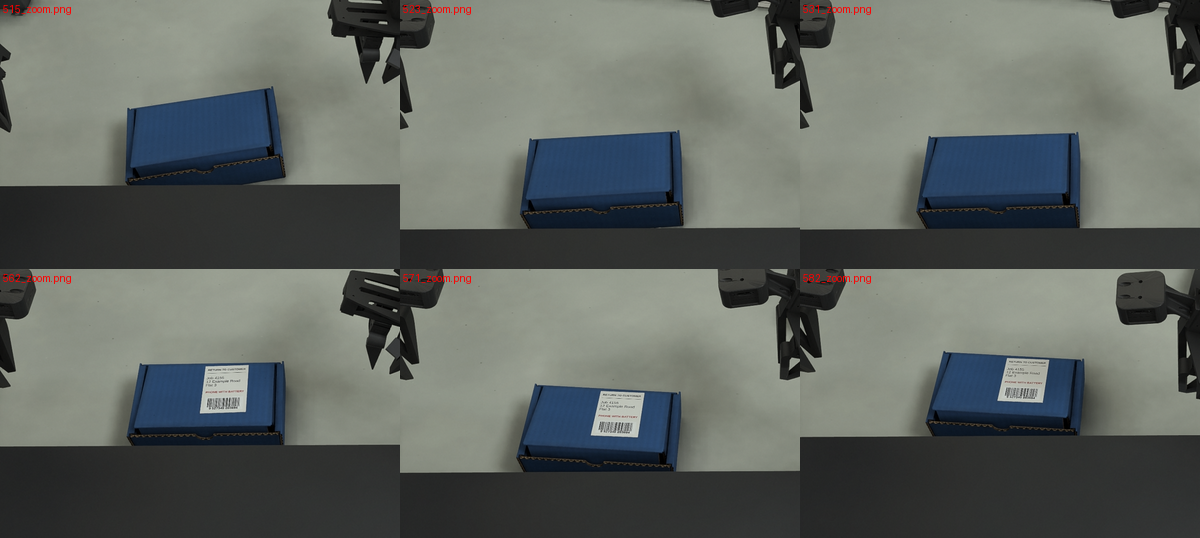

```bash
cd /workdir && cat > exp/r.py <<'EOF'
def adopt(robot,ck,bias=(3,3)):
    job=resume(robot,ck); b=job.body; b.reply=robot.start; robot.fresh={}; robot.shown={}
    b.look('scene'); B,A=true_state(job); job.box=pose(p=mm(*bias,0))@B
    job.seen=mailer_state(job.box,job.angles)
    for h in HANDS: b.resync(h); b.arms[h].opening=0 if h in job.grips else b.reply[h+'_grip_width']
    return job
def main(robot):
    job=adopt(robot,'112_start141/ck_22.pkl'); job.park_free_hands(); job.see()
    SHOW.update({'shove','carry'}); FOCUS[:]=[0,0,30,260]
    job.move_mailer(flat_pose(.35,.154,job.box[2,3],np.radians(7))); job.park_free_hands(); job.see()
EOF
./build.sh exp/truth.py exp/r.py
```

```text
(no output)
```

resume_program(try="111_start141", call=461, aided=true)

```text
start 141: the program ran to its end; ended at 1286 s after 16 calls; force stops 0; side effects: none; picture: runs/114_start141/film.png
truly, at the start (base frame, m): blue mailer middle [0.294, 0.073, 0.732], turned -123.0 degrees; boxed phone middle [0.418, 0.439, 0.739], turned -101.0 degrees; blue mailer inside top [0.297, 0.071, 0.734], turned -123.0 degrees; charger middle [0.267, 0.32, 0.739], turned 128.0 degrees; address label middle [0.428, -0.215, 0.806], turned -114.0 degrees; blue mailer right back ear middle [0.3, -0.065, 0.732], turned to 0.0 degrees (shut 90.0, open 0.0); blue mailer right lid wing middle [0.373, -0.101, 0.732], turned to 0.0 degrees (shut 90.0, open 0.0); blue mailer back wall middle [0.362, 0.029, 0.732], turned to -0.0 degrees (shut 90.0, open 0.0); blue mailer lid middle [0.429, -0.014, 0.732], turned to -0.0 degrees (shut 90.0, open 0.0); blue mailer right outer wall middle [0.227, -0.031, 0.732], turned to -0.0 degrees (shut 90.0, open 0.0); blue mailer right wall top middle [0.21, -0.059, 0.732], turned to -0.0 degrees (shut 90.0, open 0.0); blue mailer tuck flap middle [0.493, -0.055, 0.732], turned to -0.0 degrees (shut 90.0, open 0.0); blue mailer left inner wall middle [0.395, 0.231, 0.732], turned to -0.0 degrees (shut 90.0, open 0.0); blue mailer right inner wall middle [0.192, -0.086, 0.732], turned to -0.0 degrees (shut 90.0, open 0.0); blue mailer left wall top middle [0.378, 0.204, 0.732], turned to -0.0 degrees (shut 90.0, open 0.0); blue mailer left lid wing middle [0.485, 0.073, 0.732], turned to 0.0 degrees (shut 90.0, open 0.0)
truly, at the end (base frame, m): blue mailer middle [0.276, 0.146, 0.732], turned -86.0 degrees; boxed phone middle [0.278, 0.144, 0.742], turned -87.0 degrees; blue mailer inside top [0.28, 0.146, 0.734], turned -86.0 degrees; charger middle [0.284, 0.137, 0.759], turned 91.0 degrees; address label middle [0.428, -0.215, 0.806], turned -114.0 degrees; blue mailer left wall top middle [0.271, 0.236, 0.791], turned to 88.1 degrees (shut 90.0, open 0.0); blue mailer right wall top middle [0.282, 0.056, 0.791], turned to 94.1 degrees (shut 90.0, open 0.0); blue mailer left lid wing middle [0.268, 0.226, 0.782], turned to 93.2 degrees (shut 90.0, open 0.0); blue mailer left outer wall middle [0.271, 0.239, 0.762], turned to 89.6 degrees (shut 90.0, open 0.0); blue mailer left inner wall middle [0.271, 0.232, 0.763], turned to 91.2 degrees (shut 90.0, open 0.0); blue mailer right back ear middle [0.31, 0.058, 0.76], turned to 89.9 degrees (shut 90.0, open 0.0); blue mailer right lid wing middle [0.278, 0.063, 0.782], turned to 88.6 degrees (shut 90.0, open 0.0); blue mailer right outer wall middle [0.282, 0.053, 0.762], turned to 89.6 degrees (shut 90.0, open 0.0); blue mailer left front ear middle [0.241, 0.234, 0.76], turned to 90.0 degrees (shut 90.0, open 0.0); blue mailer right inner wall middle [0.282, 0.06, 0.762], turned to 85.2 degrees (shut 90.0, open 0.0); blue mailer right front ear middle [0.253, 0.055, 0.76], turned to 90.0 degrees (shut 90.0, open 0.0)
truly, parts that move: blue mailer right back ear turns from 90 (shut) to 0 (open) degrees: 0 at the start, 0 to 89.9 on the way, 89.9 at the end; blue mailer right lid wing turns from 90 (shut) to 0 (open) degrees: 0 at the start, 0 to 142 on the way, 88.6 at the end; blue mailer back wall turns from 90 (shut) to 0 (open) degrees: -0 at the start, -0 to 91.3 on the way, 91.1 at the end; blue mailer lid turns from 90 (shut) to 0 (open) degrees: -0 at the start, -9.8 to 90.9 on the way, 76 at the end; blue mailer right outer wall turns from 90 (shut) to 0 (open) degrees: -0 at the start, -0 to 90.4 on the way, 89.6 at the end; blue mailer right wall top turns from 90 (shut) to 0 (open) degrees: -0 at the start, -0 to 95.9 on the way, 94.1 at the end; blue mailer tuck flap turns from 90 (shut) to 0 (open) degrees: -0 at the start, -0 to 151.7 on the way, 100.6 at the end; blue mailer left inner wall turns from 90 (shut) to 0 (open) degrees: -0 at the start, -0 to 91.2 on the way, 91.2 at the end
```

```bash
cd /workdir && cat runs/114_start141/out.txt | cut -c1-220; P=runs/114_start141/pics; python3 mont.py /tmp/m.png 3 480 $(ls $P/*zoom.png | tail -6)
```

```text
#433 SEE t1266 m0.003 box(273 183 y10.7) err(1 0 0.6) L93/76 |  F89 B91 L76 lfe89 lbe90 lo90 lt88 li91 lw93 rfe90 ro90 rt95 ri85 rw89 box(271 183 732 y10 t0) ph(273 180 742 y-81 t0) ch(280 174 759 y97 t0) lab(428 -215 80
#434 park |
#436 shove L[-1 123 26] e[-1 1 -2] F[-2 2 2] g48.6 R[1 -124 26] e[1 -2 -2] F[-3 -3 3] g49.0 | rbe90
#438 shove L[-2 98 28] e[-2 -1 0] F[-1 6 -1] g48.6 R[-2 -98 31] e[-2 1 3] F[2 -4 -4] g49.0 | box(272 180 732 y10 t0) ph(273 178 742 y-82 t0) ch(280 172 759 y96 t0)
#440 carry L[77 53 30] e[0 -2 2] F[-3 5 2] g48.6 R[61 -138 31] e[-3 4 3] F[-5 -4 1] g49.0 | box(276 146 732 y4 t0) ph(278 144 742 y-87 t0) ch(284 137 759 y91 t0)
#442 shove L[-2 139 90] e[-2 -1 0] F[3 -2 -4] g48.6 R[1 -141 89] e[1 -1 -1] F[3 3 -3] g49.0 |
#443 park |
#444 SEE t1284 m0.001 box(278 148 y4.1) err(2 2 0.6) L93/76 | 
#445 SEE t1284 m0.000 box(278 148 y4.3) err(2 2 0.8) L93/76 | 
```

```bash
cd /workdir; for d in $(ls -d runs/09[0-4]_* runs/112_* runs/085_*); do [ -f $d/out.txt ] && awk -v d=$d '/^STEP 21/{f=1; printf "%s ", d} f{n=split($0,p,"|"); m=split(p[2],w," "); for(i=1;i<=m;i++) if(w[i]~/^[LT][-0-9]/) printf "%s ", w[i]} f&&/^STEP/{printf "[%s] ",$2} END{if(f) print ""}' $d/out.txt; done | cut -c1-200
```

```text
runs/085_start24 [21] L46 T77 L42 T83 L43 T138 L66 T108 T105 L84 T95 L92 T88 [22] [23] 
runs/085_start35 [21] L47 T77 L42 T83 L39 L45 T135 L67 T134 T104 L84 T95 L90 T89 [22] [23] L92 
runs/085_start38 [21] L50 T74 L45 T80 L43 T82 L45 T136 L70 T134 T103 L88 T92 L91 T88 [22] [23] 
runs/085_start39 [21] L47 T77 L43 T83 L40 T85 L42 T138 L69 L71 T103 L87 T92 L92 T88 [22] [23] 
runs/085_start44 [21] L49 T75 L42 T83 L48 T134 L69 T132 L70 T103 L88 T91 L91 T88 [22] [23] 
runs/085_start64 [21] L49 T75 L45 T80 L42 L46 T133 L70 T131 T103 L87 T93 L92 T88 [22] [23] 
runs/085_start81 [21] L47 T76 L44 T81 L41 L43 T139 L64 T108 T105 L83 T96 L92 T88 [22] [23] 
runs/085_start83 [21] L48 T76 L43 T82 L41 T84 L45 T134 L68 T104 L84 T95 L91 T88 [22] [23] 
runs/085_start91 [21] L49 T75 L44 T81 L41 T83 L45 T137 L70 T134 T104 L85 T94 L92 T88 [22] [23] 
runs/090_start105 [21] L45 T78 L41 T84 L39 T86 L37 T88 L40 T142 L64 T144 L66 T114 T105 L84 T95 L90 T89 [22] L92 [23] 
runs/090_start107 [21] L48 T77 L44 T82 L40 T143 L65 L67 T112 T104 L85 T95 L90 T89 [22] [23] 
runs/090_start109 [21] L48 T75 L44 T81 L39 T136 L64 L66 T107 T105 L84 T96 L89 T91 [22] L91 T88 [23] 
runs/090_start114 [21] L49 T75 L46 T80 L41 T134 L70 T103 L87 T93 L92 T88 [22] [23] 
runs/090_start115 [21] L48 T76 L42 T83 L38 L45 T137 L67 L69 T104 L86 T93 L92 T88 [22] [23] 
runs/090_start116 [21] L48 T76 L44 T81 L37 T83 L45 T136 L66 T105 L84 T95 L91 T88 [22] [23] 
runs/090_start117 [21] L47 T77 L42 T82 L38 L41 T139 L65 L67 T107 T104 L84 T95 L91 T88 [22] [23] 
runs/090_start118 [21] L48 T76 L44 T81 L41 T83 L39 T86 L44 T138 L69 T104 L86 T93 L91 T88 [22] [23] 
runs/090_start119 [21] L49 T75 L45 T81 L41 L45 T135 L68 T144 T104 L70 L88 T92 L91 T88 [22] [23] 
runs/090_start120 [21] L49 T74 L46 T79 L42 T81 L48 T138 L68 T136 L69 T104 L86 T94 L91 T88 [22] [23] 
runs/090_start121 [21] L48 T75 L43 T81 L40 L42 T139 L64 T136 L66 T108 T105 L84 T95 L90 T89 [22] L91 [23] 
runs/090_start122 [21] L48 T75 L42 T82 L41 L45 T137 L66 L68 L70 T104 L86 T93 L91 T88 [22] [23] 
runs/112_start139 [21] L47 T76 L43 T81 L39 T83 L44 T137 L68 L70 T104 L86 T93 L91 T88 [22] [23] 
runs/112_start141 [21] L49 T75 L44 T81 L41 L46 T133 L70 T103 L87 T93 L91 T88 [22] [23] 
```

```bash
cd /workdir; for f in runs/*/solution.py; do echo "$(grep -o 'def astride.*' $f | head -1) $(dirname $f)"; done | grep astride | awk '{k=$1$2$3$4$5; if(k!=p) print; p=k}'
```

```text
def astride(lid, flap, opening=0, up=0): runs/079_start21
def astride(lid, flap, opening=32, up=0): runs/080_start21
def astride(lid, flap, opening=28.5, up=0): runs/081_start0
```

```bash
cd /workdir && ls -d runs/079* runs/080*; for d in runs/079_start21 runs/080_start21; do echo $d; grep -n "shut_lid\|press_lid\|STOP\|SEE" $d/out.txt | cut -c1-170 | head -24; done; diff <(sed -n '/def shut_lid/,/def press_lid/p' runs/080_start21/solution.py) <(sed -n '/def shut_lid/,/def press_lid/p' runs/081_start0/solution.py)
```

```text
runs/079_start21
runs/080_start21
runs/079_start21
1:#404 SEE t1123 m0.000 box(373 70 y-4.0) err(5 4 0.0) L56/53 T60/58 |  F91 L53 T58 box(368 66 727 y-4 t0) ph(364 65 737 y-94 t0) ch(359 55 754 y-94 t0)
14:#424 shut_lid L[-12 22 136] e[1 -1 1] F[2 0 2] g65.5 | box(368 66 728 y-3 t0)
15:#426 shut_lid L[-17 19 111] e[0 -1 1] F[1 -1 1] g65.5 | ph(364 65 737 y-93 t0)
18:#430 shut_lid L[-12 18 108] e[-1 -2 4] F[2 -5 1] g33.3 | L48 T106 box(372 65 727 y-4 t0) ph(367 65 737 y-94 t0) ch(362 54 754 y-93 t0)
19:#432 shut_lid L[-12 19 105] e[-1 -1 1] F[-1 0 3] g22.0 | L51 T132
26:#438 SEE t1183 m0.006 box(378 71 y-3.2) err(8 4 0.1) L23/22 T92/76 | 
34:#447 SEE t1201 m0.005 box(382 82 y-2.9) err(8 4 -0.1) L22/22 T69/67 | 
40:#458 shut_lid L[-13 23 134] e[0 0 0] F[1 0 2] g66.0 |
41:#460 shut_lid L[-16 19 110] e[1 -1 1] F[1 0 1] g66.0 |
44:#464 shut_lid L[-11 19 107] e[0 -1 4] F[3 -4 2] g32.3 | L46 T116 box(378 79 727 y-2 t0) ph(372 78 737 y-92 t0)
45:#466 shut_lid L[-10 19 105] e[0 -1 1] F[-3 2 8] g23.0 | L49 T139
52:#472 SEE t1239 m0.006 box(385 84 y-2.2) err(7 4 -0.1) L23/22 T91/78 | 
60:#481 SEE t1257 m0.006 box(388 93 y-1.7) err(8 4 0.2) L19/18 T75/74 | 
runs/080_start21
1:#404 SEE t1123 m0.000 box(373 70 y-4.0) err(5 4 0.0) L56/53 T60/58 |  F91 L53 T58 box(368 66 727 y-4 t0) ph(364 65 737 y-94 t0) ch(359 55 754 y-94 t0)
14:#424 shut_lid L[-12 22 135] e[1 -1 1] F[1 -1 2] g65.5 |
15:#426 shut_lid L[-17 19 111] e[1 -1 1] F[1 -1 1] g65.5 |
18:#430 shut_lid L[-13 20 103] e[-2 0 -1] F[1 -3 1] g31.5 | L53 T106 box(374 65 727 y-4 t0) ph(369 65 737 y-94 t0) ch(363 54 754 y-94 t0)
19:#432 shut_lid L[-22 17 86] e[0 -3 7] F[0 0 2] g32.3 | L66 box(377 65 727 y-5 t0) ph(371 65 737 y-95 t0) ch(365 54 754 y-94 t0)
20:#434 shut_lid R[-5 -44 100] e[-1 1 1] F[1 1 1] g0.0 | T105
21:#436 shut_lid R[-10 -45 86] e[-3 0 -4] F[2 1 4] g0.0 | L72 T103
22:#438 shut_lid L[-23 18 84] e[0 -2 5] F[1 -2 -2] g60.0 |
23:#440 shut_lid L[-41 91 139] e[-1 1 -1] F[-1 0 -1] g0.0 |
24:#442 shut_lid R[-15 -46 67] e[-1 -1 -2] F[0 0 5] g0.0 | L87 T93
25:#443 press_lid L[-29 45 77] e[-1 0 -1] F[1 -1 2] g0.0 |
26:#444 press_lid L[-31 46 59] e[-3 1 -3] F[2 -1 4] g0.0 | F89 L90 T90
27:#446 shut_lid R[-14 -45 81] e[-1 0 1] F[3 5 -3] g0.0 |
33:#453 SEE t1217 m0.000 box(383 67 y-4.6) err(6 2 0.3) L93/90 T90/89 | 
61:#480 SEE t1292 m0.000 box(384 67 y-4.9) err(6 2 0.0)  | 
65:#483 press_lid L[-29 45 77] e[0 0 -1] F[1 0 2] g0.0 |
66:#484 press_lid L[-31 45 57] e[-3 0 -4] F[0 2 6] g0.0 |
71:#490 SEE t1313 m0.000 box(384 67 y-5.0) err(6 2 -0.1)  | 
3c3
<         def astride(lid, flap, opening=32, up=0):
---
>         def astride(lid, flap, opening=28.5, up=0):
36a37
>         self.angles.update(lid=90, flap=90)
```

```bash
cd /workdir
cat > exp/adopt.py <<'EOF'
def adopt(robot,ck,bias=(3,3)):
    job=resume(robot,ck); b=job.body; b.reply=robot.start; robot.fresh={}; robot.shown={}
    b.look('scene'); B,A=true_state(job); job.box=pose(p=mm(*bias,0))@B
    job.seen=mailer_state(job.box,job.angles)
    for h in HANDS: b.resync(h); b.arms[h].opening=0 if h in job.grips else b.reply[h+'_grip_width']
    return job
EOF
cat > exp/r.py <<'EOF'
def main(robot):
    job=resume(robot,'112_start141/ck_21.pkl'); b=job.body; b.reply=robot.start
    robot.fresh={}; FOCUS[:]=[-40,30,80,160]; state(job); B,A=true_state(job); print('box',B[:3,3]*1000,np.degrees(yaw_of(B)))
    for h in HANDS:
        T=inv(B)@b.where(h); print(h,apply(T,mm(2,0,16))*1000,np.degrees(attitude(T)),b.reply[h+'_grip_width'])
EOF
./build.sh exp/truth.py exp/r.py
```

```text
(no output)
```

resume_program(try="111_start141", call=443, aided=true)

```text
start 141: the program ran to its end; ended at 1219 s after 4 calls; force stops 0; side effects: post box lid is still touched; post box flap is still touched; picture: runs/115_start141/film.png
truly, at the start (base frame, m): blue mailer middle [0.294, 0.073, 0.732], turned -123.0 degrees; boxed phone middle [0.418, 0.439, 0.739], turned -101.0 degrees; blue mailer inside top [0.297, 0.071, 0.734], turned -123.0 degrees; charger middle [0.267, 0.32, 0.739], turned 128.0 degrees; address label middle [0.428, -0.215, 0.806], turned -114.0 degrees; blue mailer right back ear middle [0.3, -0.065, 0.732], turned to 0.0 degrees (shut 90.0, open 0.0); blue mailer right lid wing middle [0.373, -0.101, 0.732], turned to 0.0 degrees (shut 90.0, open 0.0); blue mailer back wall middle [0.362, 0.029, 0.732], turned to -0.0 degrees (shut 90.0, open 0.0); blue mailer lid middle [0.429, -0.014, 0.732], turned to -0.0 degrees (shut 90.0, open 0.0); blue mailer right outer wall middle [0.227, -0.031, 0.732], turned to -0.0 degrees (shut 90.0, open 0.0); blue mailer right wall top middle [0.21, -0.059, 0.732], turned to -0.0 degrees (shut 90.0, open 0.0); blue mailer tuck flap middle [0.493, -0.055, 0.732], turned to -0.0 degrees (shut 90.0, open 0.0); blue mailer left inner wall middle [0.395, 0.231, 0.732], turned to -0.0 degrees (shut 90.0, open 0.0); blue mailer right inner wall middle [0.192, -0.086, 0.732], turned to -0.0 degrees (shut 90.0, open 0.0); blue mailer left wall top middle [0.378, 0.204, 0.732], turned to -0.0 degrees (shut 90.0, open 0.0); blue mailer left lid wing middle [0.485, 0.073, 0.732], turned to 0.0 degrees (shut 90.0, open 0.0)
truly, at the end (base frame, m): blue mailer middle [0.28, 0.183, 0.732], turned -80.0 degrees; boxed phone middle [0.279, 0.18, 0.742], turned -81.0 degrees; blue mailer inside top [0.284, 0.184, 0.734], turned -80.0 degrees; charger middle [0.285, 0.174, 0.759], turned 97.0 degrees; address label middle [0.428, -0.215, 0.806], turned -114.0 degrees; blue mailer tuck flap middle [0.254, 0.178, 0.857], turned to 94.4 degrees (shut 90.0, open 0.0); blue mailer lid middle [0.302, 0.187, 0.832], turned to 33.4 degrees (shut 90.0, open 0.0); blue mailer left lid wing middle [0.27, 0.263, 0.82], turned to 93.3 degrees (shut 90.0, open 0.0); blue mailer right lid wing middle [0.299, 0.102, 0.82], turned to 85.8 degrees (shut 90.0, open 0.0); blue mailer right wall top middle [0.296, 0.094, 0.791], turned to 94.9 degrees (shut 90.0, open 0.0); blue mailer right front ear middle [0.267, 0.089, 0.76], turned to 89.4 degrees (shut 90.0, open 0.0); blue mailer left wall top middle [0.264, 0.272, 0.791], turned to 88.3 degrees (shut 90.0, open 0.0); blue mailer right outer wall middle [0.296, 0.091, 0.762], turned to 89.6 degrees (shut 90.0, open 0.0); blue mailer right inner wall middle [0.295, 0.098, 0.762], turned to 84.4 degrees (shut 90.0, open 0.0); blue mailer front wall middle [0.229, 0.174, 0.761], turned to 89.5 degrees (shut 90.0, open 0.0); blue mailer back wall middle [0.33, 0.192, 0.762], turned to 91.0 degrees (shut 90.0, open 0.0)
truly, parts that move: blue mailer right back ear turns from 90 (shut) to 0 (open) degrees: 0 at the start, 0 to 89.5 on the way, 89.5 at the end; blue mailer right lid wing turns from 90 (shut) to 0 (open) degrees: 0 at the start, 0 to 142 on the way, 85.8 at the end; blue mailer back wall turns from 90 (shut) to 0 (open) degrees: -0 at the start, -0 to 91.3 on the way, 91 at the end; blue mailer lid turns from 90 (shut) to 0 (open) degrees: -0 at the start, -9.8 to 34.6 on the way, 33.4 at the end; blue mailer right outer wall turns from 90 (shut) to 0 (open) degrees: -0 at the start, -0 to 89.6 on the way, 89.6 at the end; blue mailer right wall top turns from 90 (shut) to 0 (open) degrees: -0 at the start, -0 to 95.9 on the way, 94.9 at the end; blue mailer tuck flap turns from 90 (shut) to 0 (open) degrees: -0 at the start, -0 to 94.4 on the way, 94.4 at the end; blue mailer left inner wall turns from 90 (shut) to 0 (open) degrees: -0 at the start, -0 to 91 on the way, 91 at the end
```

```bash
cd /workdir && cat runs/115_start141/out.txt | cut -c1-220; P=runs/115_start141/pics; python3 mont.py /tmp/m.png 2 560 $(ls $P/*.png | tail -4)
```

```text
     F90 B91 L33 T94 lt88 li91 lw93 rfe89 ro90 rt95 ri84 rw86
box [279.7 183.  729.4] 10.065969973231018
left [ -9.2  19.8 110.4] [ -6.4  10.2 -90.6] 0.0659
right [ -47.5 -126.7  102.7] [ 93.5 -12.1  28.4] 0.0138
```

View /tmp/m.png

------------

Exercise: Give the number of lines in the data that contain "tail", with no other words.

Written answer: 2